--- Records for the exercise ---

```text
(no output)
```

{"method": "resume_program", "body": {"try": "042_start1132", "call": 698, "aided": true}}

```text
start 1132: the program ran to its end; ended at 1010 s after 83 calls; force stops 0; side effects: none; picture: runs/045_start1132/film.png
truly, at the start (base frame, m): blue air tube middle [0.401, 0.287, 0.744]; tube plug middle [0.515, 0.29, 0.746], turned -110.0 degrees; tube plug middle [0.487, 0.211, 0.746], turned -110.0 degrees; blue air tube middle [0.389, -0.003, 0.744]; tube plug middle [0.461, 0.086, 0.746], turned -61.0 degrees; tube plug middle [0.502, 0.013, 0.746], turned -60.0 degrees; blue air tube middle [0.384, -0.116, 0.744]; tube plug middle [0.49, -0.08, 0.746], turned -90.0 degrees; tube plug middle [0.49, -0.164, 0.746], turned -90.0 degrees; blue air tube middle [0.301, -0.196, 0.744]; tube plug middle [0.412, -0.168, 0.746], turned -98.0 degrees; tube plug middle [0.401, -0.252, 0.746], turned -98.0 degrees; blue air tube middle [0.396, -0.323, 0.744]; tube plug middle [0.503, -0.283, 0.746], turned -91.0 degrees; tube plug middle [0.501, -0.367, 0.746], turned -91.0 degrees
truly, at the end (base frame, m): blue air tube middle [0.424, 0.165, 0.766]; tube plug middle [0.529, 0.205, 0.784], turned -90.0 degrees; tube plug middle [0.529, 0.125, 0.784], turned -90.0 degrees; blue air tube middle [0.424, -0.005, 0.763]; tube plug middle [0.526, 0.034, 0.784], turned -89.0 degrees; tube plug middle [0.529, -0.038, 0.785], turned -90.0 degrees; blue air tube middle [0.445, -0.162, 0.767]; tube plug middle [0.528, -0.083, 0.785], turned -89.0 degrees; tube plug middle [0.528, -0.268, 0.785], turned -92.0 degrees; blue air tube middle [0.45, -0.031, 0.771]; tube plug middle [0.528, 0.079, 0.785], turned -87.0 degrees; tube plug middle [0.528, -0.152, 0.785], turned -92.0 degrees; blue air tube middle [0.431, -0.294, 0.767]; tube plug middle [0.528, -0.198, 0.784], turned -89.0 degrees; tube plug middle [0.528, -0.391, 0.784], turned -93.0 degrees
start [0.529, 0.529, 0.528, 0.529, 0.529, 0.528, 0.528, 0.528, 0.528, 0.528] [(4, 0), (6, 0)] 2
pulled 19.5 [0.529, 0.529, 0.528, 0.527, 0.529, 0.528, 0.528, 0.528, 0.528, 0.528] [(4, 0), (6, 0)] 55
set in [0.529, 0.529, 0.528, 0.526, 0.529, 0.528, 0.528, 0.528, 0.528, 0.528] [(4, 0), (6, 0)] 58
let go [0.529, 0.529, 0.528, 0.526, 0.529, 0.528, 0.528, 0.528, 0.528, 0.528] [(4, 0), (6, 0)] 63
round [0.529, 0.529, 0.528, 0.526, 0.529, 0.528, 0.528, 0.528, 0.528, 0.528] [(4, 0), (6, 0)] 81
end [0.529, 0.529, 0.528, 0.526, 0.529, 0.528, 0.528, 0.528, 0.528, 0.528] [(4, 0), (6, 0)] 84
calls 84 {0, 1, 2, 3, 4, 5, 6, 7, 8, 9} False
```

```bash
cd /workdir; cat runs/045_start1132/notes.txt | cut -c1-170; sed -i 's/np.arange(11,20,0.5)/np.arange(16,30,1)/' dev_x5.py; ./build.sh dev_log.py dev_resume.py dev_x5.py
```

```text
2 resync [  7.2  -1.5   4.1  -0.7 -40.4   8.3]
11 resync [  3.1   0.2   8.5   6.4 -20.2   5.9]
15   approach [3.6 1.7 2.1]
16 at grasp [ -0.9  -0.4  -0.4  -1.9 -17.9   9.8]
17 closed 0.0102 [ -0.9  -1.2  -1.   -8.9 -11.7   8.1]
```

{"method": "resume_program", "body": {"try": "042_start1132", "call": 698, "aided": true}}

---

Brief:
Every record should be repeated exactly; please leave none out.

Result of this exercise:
```text
(no output)
```

{"method": "resume_program", "body": {"try": "042_start1132", "call": 698, "aided": true}}

```text
start 1132: the program ran to its end; ended at 1010 s after 83 calls; force stops 0; side effects: none; picture: runs/045_start1132/film.png
truly, at the start (base frame, m): blue air tube middle [0.401, 0.287, 0.744]; tube plug middle [0.515, 0.29, 0.746], turned -110.0 degrees; tube plug middle [0.487, 0.211, 0.746], turned -110.0 degrees; blue air tube middle [0.389, -0.003, 0.744]; tube plug middle [0.461, 0.086, 0.746], turned -61.0 degrees; tube plug middle [0.502, 0.013, 0.746], turned -60.0 degrees; blue air tube middle [0.384, -0.116, 0.744]; tube plug middle [0.49, -0.08, 0.746], turned -90.0 degrees; tube plug middle [0.49, -0.164, 0.746], turned -90.0 degrees; blue air tube middle [0.301, -0.196, 0.744]; tube plug middle [0.412, -0.168, 0.746], turned -98.0 degrees; tube plug middle [0.401, -0.252, 0.746], turned -98.0 degrees; blue air tube middle [0.396, -0.323, 0.744]; tube plug middle [0.503, -0.283, 0.746], turned -91.0 degrees; tube plug middle [0.501, -0.367, 0.746], turned -91.0 degrees
truly, at the end (base frame, m): blue air tube middle [0.424, 0.165, 0.766]; tube plug middle [0.529, 0.205, 0.784], turned -90.0 degrees; tube plug middle [0.529, 0.125, 0.784], turned -90.0 degrees; blue air tube middle [0.424, -0.005, 0.763]; tube plug middle [0.526, 0.034, 0.784], turned -89.0 degrees; tube plug middle [0.529, -0.038, 0.785], turned -90.0 degrees; blue air tube middle [0.445, -0.162, 0.767]; tube plug middle [0.528, -0.083, 0.785], turned -89.0 degrees; tube plug middle [0.528, -0.268, 0.785], turned -92.0 degrees; blue air tube middle [0.45, -0.031, 0.771]; tube plug middle [0.528, 0.079, 0.785], turned -87.0 degrees; tube plug middle [0.528, -0.152, 0.785], turned -92.0 degrees; blue air tube middle [0.431, -0.294, 0.767]; tube plug middle [0.528, -0.198, 0.784], turned -89.0 degrees; tube plug middle [0.528, -0.391, 0.784], turned -93.0 degrees
start [0.529, 0.529, 0.528, 0.529, 0.529, 0.528, 0.528, 0.528, 0.528, 0.528] [(4, 0), (6, 0)] 2
pulled 19.5 [0.529, 0.529, 0.528, 0.527, 0.529, 0.528, 0.528, 0.528, 0.528, 0.528] [(4, 0), (6, 0)] 55
set in [0.529, 0.529, 0.528, 0.526, 0.529, 0.528, 0.528, 0.528, 0.528, 0.528] [(4, 0), (6, 0)] 58
let go [0.529, 0.529, 0.528, 0.526, 0.529, 0.528, 0.528, 0.528, 0.528, 0.528] [(4, 0), (6, 0)] 63
round [0.529, 0.529, 0.528, 0.526, 0.529, 0.528, 0.528, 0.528, 0.528, 0.528] [(4, 0), (6, 0)] 81
end [0.529, 0.529, 0.528, 0.526, 0.529, 0.528, 0.528, 0.528, 0.528, 0.528] [(4, 0), (6, 0)] 84
calls 84 {0, 1, 2, 3, 4, 5, 6, 7, 8, 9} False
```

```bash
cd /workdir; cat runs/045_start1132/notes.txt | cut -c1-170; sed -i 's/np.arange(11,20,0.5)/np.arange(16,30,1)/' dev_x5.py; ./build.sh dev_log.py dev_resume.py dev_x5.py
```

```text
2 resync [  7.2  -1.5   4.1  -0.7 -40.4   8.3]
11 resync [  3.1   0.2   8.5   6.4 -20.2   5.9]
15   approach [3.6 1.7 2.1]
16 at grasp [ -0.9  -0.4  -0.4  -1.9 -17.9   9.8]
17 closed 0.0102 [ -0.9  -1.2  -1.   -8.9 -11.7   8.1]
```

{"method": "resume_program", "body": {"try": "042_start1132", "call": 698, "aided": true}}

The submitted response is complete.